E’ quasi l’una di notte. La casa, ammesso sia possibile, è ancora più tetra adesso che lei dorme. Sul viso mi scorre una lacrima che non dovrebbe esserci. Mi avvicino alla finestra e guardo in giardino.Anche se l’ora non è quella ed è buio, riesco a vedermi sbucare dal portico in equilibrio su un piede solo. Sto cantando di elefanti che presto, moltiplicandosi, diverranno quattro, cinque, otto, nel mentre mi guardo la punta delle scarpe rosse. Me le ha comprate mio padre e mi sembrano bellissime. Lo vedo, giovane e forte, come un Peter Pan che non vuol crescere. Rompendo le righe del mio equilibrismo gli urlo incontro. Corro per raggiungerlo. Salta su principessa. Peccato io abbia le scarpe nuove e le suole ancora scivolose. Troppo per il pedale unto d’olio sul quale poggio il piede. Nello slancio dell’altra gamba che sta per cavalcare la sella mi inclino all’indietro e cado mentre lui parte. Un volo breve e confuso. Poi giù fino al marciapiede su cui sbatto la testa. Forse il nastro rosso della treccia, quello che credo di ricordare, altro non è che lo squarcio profondo e sgorgante di sangue che mi ha lasciata inerme ed assente vicino al mio papà in lacrime.
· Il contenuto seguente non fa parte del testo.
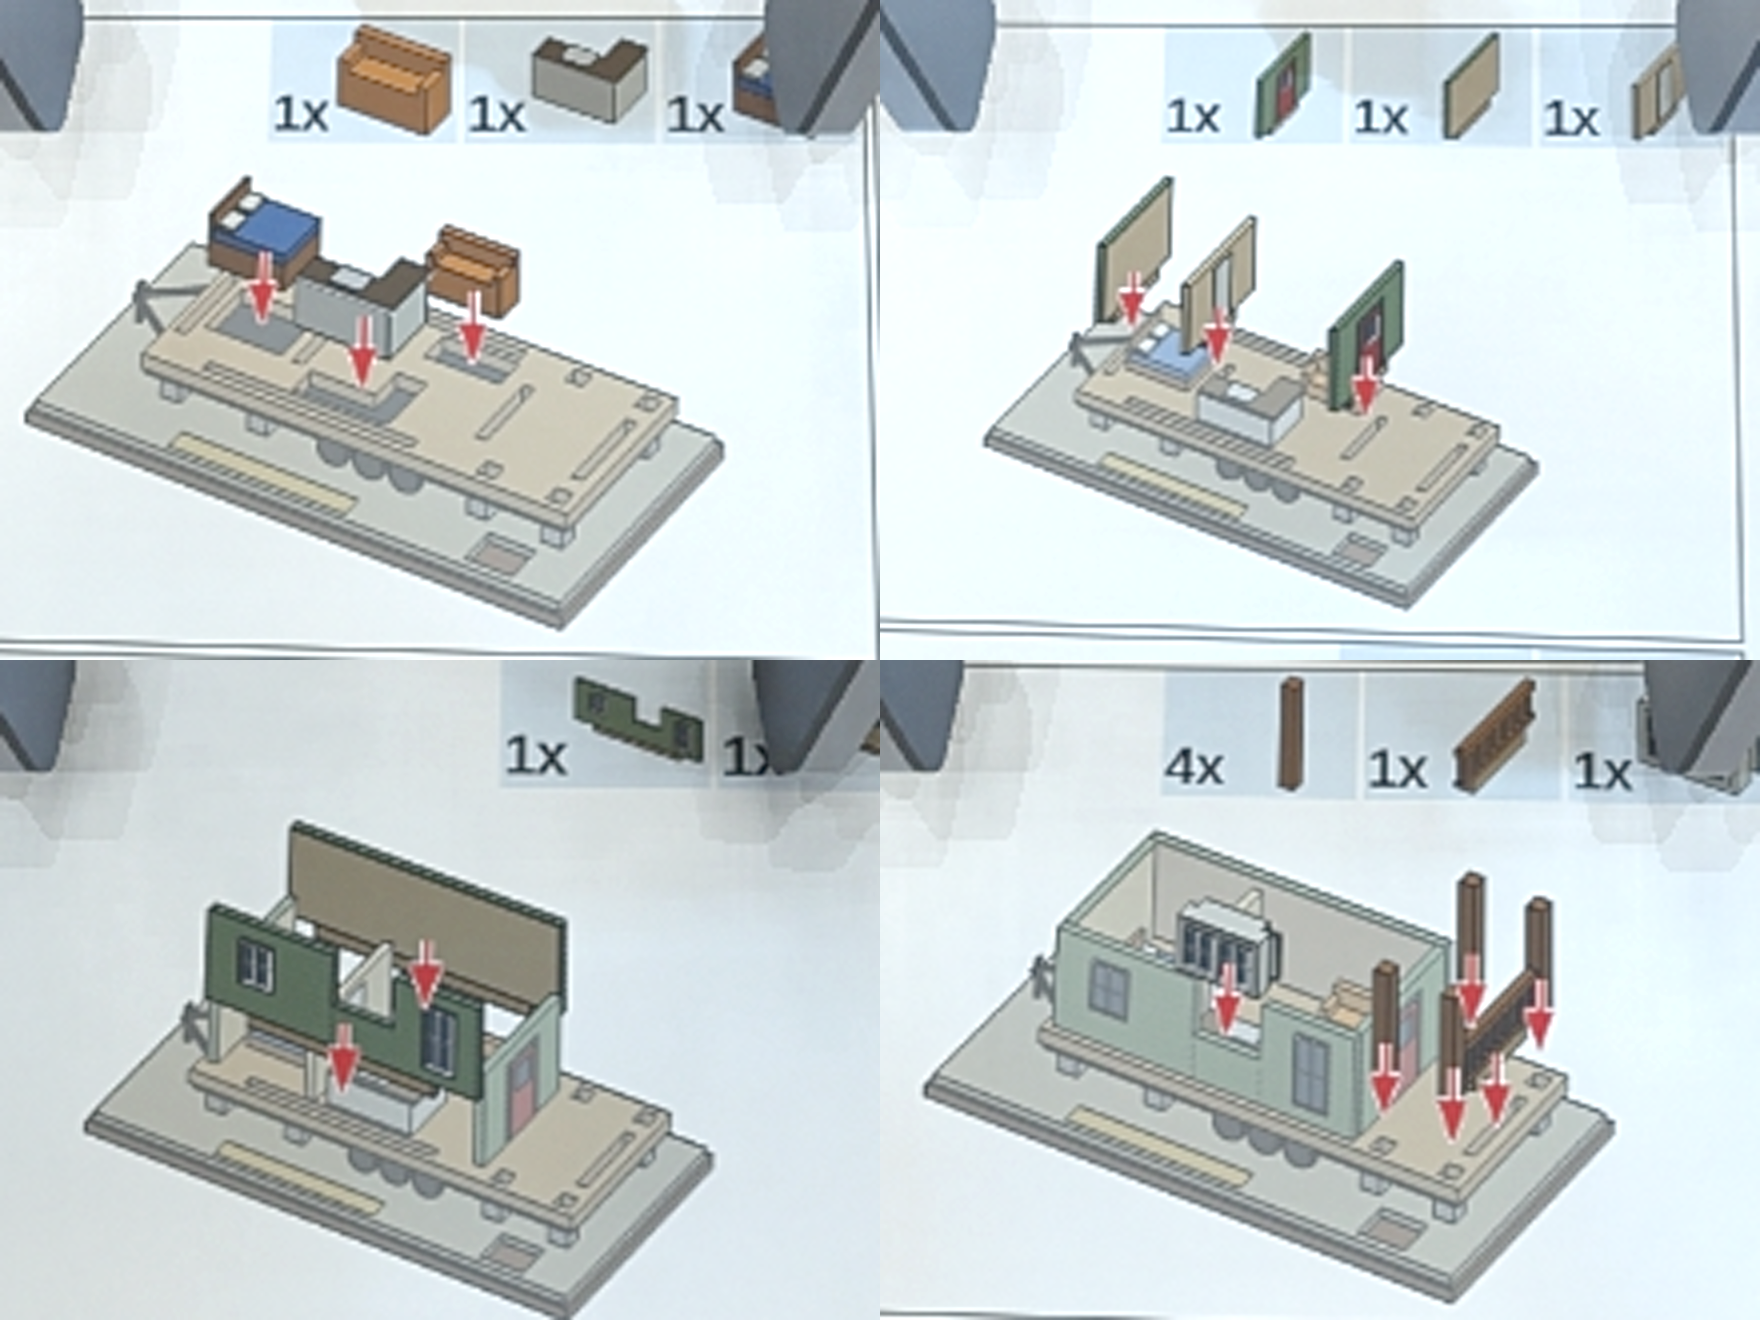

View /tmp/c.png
Del dopo non ho memoria perché lei non me l’ha permesso. Sempre con buona approssimazione di logica presumo, o piuttosto sono certa, che lei fosse là, alla finestra. A guardarmi portar via da mio padre. L’incidente le ha solo dato l’alibi necessario per allontanarlo da me. E un motivo in più per odiarlo, quel marito fedifrago e giovane che le ha succhiato la bellezza e poi preso il volo. Da allora mia madre ha un’unica grande eccentricità di cui tutti sono a conoscenza e sulla quale non permette intromissioni di sorta. E’ ossessionata da me.
Forse solo nell’ora di quel giorno, tutti i giorni, per tutta la mezz’ora successiva, lei fa andare tutto per come è realmente stato. Senza bugie né menzogne né accuse. Ma per il resto del tempo vivo qui perché lei lo desidera. E cresco. Sfiorisco.
Faccio le cose che vuole io faccia, in questa mia vita insensata che lei pretende sia piena e appagante. Me ne sto aggrappata al suo amore egoista perché non mi lascia andar via. Ne morirebbe. Sono l’ultima cosa che le resta.
E quanto vorrei che, per esempio, alla prossima visita in cui il dottore le chiederà condiscendente come sto quest’oggi, lei, invece di raccontare l’ennesimo episodio o lamentarsi di me, dicesse, facendomi volare via:
“Dottore la smetta di prendermi in giro. Lo sa che mia figlia è morta che aveva appena otto anni.”